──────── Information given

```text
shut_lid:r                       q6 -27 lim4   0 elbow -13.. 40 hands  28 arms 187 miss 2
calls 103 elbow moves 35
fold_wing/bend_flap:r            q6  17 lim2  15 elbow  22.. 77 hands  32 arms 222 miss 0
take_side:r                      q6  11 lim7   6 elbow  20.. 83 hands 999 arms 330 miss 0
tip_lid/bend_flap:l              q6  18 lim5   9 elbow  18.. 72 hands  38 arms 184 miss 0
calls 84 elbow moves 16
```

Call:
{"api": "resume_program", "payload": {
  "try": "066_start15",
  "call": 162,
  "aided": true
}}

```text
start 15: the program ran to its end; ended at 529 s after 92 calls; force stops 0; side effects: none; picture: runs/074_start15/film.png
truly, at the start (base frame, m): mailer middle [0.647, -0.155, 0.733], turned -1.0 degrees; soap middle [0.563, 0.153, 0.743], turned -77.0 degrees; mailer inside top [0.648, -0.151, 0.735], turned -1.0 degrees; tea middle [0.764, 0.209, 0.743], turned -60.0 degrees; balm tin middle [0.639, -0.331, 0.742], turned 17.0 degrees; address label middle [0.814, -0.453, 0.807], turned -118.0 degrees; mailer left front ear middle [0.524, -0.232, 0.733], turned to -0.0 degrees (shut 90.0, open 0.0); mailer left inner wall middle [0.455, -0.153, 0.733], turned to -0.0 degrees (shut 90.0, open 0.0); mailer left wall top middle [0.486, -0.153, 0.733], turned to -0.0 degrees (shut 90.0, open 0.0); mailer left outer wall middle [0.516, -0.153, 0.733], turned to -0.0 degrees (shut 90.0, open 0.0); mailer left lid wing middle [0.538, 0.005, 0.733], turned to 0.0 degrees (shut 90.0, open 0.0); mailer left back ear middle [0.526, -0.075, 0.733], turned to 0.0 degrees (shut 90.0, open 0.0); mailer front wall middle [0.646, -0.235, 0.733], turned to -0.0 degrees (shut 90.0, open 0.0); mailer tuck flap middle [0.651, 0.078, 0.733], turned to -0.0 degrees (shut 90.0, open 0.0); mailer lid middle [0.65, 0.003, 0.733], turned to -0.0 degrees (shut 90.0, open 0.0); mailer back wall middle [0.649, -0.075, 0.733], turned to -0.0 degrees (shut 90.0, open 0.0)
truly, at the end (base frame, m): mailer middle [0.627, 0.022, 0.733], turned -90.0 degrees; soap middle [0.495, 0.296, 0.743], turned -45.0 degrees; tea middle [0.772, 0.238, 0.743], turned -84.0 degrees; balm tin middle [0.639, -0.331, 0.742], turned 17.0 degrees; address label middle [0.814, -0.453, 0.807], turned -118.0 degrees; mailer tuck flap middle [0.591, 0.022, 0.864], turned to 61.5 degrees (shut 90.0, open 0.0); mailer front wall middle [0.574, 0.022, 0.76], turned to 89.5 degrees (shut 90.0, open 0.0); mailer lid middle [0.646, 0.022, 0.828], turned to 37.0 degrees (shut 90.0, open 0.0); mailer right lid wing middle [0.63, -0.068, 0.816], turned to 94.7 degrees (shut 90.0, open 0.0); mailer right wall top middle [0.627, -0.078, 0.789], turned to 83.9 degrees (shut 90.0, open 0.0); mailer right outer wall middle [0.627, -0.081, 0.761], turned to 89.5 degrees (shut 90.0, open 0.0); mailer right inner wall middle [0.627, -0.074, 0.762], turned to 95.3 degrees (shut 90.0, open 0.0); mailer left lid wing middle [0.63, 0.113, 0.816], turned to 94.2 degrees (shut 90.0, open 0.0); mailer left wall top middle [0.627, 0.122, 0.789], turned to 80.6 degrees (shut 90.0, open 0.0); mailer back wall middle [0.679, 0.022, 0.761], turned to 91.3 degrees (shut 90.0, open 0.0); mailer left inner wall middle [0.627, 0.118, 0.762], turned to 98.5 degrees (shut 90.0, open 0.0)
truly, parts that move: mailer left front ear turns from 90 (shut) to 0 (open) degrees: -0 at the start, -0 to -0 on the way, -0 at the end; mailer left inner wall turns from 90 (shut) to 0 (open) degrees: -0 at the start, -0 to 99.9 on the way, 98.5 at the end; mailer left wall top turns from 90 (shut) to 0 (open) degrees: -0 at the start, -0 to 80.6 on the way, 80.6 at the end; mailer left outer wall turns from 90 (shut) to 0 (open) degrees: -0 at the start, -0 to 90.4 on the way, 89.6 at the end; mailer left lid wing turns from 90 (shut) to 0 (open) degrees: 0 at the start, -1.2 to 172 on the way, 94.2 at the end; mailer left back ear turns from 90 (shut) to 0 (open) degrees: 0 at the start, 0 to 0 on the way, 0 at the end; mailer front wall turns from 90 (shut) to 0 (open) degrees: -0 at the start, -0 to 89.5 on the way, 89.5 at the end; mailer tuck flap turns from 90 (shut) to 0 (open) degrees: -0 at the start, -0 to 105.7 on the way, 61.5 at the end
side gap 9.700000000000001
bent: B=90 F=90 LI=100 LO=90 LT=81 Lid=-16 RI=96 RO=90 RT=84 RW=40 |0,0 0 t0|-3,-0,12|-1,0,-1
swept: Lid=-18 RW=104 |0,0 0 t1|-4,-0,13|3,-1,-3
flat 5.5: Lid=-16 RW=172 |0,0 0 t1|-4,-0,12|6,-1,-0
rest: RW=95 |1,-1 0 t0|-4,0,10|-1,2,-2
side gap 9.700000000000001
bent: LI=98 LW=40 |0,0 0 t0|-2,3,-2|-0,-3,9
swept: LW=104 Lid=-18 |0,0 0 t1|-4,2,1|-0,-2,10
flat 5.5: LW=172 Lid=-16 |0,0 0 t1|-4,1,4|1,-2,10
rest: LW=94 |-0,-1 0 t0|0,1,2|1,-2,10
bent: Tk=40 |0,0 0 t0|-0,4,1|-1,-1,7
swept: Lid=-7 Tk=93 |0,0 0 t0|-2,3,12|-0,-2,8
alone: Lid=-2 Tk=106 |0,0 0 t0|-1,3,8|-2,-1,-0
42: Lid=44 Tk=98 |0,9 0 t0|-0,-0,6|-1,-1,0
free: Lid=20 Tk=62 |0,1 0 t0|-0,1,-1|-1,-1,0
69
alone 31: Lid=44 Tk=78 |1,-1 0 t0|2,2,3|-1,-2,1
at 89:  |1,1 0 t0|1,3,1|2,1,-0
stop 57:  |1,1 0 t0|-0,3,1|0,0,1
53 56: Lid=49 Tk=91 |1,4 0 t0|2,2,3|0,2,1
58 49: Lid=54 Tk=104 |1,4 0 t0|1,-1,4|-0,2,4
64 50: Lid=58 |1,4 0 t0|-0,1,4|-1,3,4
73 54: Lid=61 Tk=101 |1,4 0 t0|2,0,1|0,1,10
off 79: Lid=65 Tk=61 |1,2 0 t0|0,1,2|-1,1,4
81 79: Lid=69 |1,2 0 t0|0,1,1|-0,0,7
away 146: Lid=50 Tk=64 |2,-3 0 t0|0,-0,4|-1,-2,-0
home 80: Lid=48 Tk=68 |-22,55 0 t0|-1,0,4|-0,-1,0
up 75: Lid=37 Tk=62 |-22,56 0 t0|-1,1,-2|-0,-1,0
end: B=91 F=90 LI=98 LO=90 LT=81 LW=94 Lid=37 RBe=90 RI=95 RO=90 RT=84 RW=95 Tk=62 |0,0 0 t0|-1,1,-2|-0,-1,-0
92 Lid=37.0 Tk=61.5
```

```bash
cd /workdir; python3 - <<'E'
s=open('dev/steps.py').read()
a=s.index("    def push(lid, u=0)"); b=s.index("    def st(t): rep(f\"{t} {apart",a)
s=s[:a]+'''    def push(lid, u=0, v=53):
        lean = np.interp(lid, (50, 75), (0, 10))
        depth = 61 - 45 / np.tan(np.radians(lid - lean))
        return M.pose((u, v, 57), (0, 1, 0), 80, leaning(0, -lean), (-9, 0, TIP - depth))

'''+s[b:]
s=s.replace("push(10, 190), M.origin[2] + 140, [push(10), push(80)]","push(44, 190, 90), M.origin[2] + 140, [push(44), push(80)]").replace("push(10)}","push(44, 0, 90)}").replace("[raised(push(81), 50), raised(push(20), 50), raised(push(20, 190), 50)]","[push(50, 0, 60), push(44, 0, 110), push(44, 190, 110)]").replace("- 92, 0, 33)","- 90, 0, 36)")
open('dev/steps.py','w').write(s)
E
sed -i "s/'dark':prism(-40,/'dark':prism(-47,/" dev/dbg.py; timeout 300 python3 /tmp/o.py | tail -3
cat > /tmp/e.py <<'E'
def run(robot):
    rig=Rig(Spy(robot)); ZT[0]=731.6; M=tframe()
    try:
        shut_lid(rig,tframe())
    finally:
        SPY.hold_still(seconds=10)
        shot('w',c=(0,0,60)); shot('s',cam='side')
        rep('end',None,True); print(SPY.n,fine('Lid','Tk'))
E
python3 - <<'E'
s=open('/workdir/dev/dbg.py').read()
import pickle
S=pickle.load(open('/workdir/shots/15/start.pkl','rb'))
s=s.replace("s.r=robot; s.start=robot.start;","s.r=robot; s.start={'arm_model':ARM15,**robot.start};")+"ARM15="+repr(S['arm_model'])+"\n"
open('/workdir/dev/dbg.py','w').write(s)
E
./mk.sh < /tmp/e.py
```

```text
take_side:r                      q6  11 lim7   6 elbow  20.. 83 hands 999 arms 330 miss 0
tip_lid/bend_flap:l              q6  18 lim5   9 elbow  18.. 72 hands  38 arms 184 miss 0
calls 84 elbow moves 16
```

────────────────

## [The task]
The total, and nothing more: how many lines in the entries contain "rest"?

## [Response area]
2